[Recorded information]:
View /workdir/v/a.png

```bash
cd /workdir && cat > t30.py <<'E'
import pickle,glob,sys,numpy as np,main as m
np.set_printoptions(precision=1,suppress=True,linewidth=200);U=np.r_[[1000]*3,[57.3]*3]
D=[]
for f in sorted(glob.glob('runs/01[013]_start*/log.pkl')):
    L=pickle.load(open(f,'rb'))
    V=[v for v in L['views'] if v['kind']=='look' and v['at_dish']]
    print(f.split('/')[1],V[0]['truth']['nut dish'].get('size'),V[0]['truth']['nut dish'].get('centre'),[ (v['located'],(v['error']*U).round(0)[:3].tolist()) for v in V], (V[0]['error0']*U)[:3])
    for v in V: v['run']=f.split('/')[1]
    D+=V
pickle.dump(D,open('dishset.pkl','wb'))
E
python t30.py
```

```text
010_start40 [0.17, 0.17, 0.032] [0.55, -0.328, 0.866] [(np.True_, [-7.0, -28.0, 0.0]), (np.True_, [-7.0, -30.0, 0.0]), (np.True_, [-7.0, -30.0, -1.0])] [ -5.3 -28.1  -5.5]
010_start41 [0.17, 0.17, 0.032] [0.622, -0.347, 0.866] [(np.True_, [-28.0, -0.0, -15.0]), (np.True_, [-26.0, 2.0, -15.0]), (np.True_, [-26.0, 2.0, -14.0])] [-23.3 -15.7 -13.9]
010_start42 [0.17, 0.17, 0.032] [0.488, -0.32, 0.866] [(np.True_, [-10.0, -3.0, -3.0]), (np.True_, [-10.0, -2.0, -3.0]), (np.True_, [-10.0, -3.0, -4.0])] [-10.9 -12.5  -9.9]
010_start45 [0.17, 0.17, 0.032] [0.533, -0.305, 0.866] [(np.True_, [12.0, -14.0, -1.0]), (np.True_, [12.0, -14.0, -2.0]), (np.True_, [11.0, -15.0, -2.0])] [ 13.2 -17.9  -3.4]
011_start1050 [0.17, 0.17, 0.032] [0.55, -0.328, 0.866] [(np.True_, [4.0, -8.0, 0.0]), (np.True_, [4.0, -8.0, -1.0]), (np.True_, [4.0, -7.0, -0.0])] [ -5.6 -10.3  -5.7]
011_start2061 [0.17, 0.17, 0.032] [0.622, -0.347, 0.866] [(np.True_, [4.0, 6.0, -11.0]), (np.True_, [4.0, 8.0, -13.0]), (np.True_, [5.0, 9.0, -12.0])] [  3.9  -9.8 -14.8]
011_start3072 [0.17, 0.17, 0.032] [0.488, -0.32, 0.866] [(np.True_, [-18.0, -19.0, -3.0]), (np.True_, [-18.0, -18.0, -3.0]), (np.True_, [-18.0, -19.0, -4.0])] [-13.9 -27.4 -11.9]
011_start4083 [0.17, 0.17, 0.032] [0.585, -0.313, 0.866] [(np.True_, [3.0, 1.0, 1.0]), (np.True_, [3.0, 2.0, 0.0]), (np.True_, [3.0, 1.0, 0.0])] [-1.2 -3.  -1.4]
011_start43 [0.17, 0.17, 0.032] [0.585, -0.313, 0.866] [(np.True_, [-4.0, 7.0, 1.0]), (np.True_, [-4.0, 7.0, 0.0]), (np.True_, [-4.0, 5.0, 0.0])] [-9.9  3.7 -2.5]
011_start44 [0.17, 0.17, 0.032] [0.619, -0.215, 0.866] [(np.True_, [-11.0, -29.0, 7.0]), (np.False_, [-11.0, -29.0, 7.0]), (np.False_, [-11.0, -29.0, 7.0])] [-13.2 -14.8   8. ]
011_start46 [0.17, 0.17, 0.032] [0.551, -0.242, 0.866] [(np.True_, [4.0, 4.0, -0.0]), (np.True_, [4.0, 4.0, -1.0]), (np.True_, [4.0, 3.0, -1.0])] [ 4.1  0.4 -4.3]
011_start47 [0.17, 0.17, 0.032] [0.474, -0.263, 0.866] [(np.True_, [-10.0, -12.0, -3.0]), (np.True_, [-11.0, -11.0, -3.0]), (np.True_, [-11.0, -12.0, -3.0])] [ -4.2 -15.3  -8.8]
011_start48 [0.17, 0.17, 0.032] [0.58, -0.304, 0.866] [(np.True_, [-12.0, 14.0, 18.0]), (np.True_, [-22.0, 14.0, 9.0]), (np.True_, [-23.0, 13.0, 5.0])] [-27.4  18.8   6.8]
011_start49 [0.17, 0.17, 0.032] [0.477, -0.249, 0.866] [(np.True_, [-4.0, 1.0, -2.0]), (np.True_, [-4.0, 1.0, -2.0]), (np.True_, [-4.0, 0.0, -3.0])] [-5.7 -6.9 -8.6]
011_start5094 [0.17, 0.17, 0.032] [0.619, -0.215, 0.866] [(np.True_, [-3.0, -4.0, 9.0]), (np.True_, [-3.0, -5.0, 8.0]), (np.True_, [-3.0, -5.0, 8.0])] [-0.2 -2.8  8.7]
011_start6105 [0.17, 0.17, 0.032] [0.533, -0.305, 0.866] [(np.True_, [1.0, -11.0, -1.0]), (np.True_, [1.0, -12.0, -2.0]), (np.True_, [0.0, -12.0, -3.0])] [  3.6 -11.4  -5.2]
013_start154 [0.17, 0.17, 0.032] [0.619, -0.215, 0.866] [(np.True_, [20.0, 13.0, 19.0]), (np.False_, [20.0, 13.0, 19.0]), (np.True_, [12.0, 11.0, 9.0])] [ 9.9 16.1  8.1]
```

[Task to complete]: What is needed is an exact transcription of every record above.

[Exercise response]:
View /workdir/v/a.png

```bash
cd /workdir && cat > t30.py <<'E'
import pickle,glob,sys,numpy as np,main as m
np.set_printoptions(precision=1,suppress=True,linewidth=200);U=np.r_[[1000]*3,[57.3]*3]
D=[]
for f in sorted(glob.glob('runs/01[013]_start*/log.pkl')):
    L=pickle.load(open(f,'rb'))
    V=[v for v in L['views'] if v['kind']=='look' and v['at_dish']]
    print(f.split('/')[1],V[0]['truth']['nut dish'].get('size'),V[0]['truth']['nut dish'].get('centre'),[ (v['located'],(v['error']*U).round(0)[:3].tolist()) for v in V], (V[0]['error0']*U)[:3])
    for v in V: v['run']=f.split('/')[1]
    D+=V
pickle.dump(D,open('dishset.pkl','wb'))
E
python t30.py
```

```text
010_start40 [0.17, 0.17, 0.032] [0.55, -0.328, 0.866] [(np.True_, [-7.0, -28.0, 0.0]), (np.True_, [-7.0, -30.0, 0.0]), (np.True_, [-7.0, -30.0, -1.0])] [ -5.3 -28.1  -5.5]
010_start41 [0.17, 0.17, 0.032] [0.622, -0.347, 0.866] [(np.True_, [-28.0, -0.0, -15.0]), (np.True_, [-26.0, 2.0, -15.0]), (np.True_, [-26.0, 2.0, -14.0])] [-23.3 -15.7 -13.9]
010_start42 [0.17, 0.17, 0.032] [0.488, -0.32, 0.866] [(np.True_, [-10.0, -3.0, -3.0]), (np.True_, [-10.0, -2.0, -3.0]), (np.True_, [-10.0, -3.0, -4.0])] [-10.9 -12.5  -9.9]
010_start45 [0.17, 0.17, 0.032] [0.533, -0.305, 0.866] [(np.True_, [12.0, -14.0, -1.0]), (np.True_, [12.0, -14.0, -2.0]), (np.True_, [11.0, -15.0, -2.0])] [ 13.2 -17.9  -3.4]
011_start1050 [0.17, 0.17, 0.032] [0.55, -0.328, 0.866] [(np.True_, [4.0, -8.0, 0.0]), (np.True_, [4.0, -8.0, -1.0]), (np.True_, [4.0, -7.0, -0.0])] [ -5.6 -10.3  -5.7]
011_start2061 [0.17, 0.17, 0.032] [0.622, -0.347, 0.866] [(np.True_, [4.0, 6.0, -11.0]), (np.True_, [4.0, 8.0, -13.0]), (np.True_, [5.0, 9.0, -12.0])] [  3.9  -9.8 -14.8]
011_start3072 [0.17, 0.17, 0.032] [0.488, -0.32, 0.866] [(np.True_, [-18.0, -19.0, -3.0]), (np.True_, [-18.0, -18.0, -3.0]), (np.True_, [-18.0, -19.0, -4.0])] [-13.9 -27.4 -11.9]
011_start4083 [0.17, 0.17, 0.032] [0.585, -0.313, 0.866] [(np.True_, [3.0, 1.0, 1.0]), (np.True_, [3.0, 2.0, 0.0]), (np.True_, [3.0, 1.0, 0.0])] [-1.2 -3.  -1.4]
011_start43 [0.17, 0.17, 0.032] [0.585, -0.313, 0.866] [(np.True_, [-4.0, 7.0, 1.0]), (np.True_, [-4.0, 7.0, 0.0]), (np.True_, [-4.0, 5.0, 0.0])] [-9.9  3.7 -2.5]
011_start44 [0.17, 0.17, 0.032] [0.619, -0.215, 0.866] [(np.True_, [-11.0, -29.0, 7.0]), (np.False_, [-11.0, -29.0, 7.0]), (np.False_, [-11.0, -29.0, 7.0])] [-13.2 -14.8   8. ]
011_start46 [0.17, 0.17, 0.032] [0.551, -0.242, 0.866] [(np.True_, [4.0, 4.0, -0.0]), (np.True_, [4.0, 4.0, -1.0]), (np.True_, [4.0, 3.0, -1.0])] [ 4.1  0.4 -4.3]
011_start47 [0.17, 0.17, 0.032] [0.474, -0.263, 0.866] [(np.True_, [-10.0, -12.0, -3.0]), (np.True_, [-11.0, -11.0, -3.0]), (np.True_, [-11.0, -12.0, -3.0])] [ -4.2 -15.3  -8.8]
011_start48 [0.17, 0.17, 0.032] [0.58, -0.304, 0.866] [(np.True_, [-12.0, 14.0, 18.0]), (np.True_, [-22.0, 14.0, 9.0]), (np.True_, [-23.0, 13.0, 5.0])] [-27.4  18.8   6.8]
011_start49 [0.17, 0.17, 0.032] [0.477, -0.249, 0.866] [(np.True_, [-4.0, 1.0, -2.0]), (np.True_, [-4.0, 1.0, -2.0]), (np.True_, [-4.0, 0.0, -3.0])] [-5.7 -6.9 -8.6]
011_start5094 [0.17, 0.17, 0.032] [0.619, -0.215, 0.866] [(np.True_, [-3.0, -4.0, 9.0]), (np.True_, [-3.0, -5.0, 8.0]), (np.True_, [-3.0, -5.0, 8.0])] [-0.2 -2.8  8.7]
011_start6105 [0.17, 0.17, 0.032] [0.533, -0.305, 0.866] [(np.True_, [1.0, -11.0, -1.0]), (np.True_, [1.0, -12.0, -2.0]), (np.True_, [0.0, -12.0, -3.0])] [  3.6 -11.4  -5.2]
013_start154 [0.17, 0.17, 0.032] [0.619, -0.215, 0.866] [(np.True_, [20.0, 13.0, 19.0]), (np.False_, [20.0, 13.0, 19.0]), (np.True_, [12.0, 11.0, 9.0])] [ 9.9 16.1  8.1]
```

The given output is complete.